Этот комок, слиток как бы неорганизованной, нерукотворной, органической жизненной плазмы, производит, несмотря на свою убедительнейшую реальность, то же ощущение, что и работа П. Пикассо, где кажущаяся самоценность игры свитых в клуб нитей начинена смысловой закономерностью.

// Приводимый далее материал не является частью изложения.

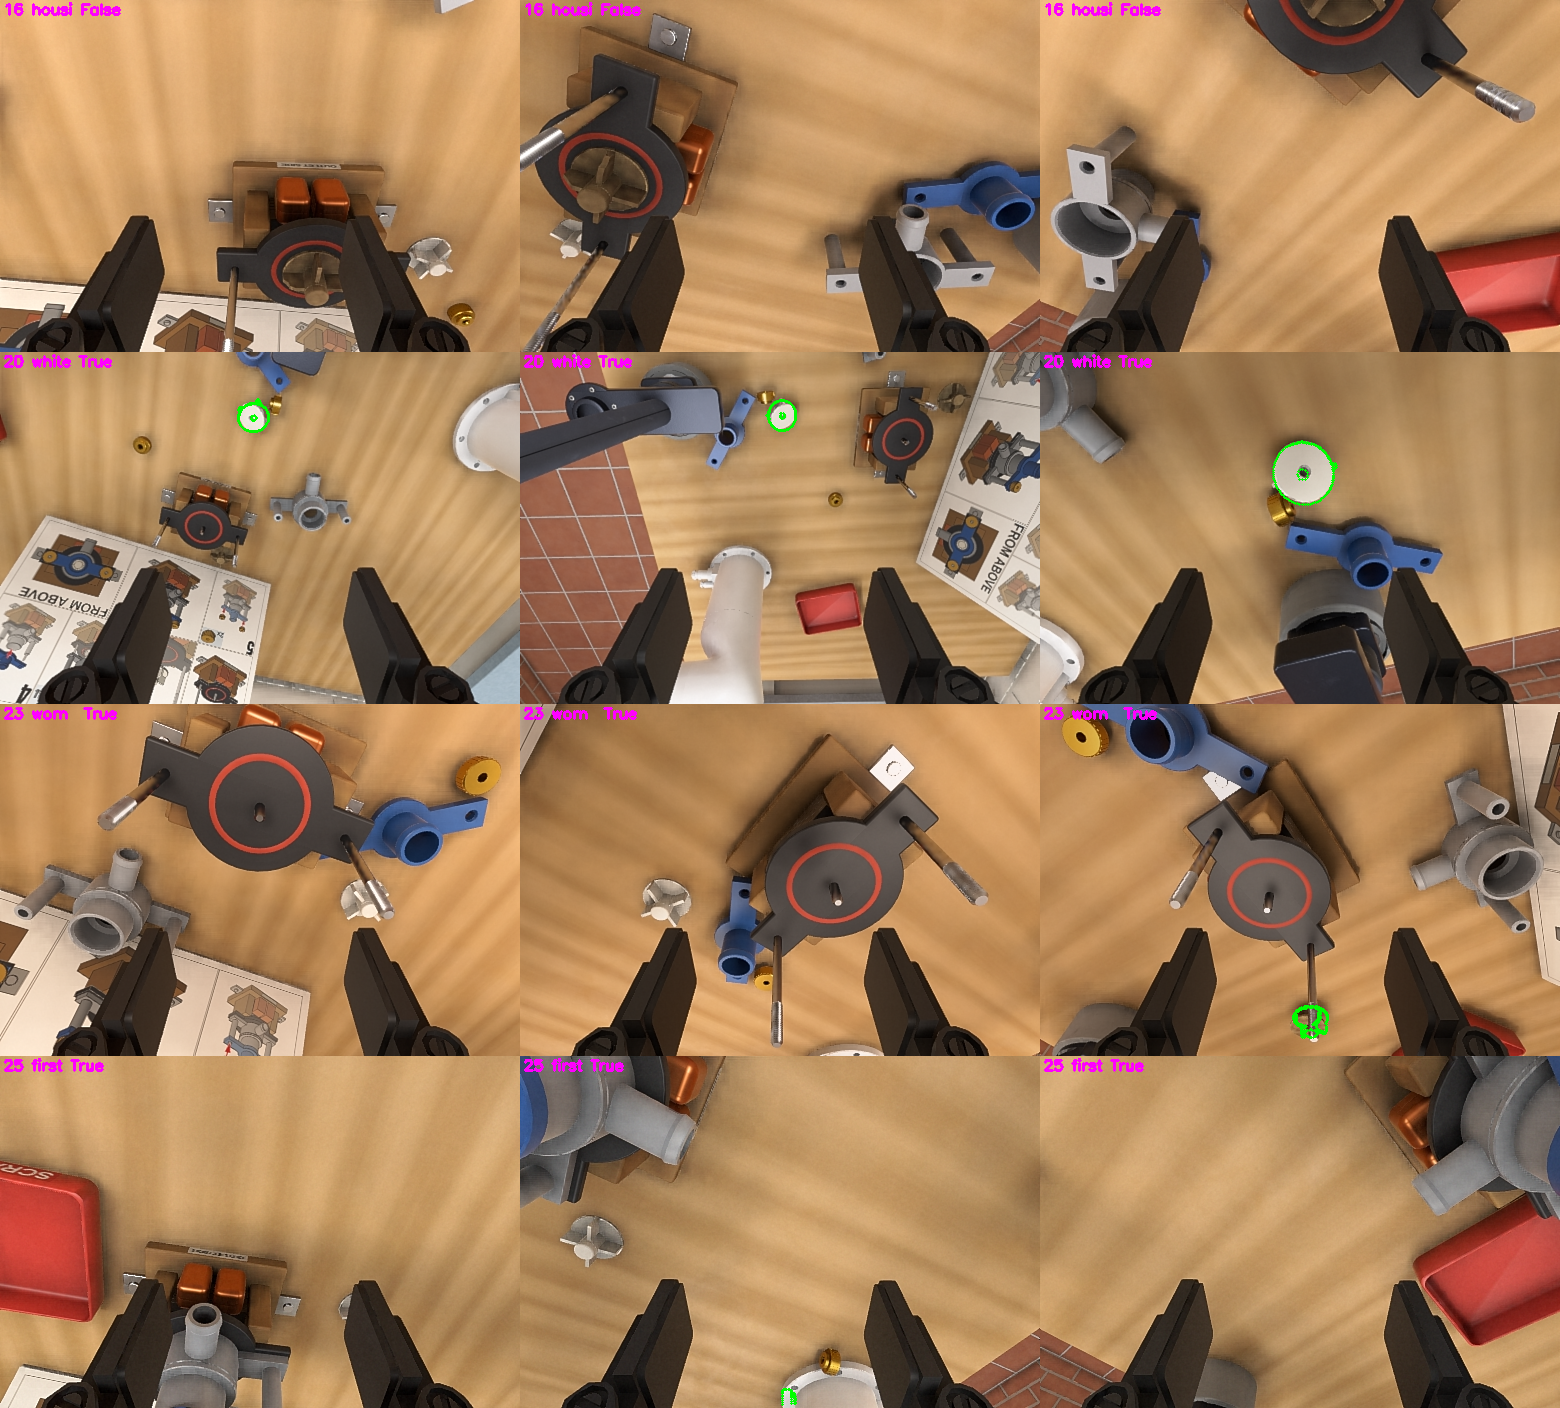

В атмосфере, ауре фильма закодированы часто почти неуловимые глазом, слухом и оседающие в подсознании повторяющиеся мотивы, составляющие его естество.
Брезжащий в повести метафорический мотив зараженного воздуха — фильм, лишенный иносказательности, буквализирует в мотив инфекций, естественно тянущий за собой тему болезни: недужат здесь почти все герои — главные, неглавные, даже «внесценические», вскользь помянутые...
...В первой же сцене дня рождения Окошкин, мучая гитару, вытягивает из-за растянутого ворота свитера градусник, стряхивает его — под чью-то реплику: «зубы болят»; начальник Лапшина понуро сообщает — у дочери болят почки; сосед Адашовой — безгласный тучноотечный старик, похожий на жабу; улочками «прогуливают» щупловатого мальчика в инвалидной коляске; кривобоким колобком катается вдоль заборов дурачок Федя — то тихо хихикающий, то вдруг, раздув грудь, фельдфебельски гаркающий какой-нибудь лозунг; у Ханина — идея суицида; у Адашовой — мигрени; Лапшин — эпилептик... Это — не говоря о дегенеративности уголовников, истеричности всех действующих лиц...
Болезни в повестях Ю. Германа, как обычно в искусстве, — метафоры психологических, социальных состояний, в фильме они — ошарашивающе буквальны, явлены сами по себе. Городок словно охвачен пожаром эпидемий — гниет заживо. Панорама физиологического распада, подгнивания плоти — полемична клишированному, вдолбленному фильмами образу 30-х как утраченному миру здоровья и бодрости, где все маршируют в белых штанах по Красной площади.
Ключ к клинической картине — в теме насильственного «улучшения» природы, резонирующей в структуре ленты, далеко уводящей ассоциации. ‹…›
Ковалов О. Быль про то, как лиса петуха съела // Искусство кино. 1989. № 6.
Примечания
- ^ Первоначальное название фильма «Мой друг Иван Лапшин» (1984).
- ^ Герман Ю. Подполковник медицинской службы. Начало. Буцефал. Лапшин. Жмакин. Воспоминания. Л., 1968, с. 333.
- ^ Там же, с. 326-327.
- ^ Там же, с. 325.
- ^ Жуков Ю. Люди 30-х годов. М., 1966, с. 100-102.
- ^ Там же, с. 102.
- ^ Беломорско-Балтийский канал имени Сталина. История строительства. Под редакцией М. Горького, Л. Авербаха, С. Фирина. Государственное издательство «История фабрик и заводов», 1934, с. 29.
- ^ Там же.
- ^ Герман Ю. Цит. изд., с. 334–335.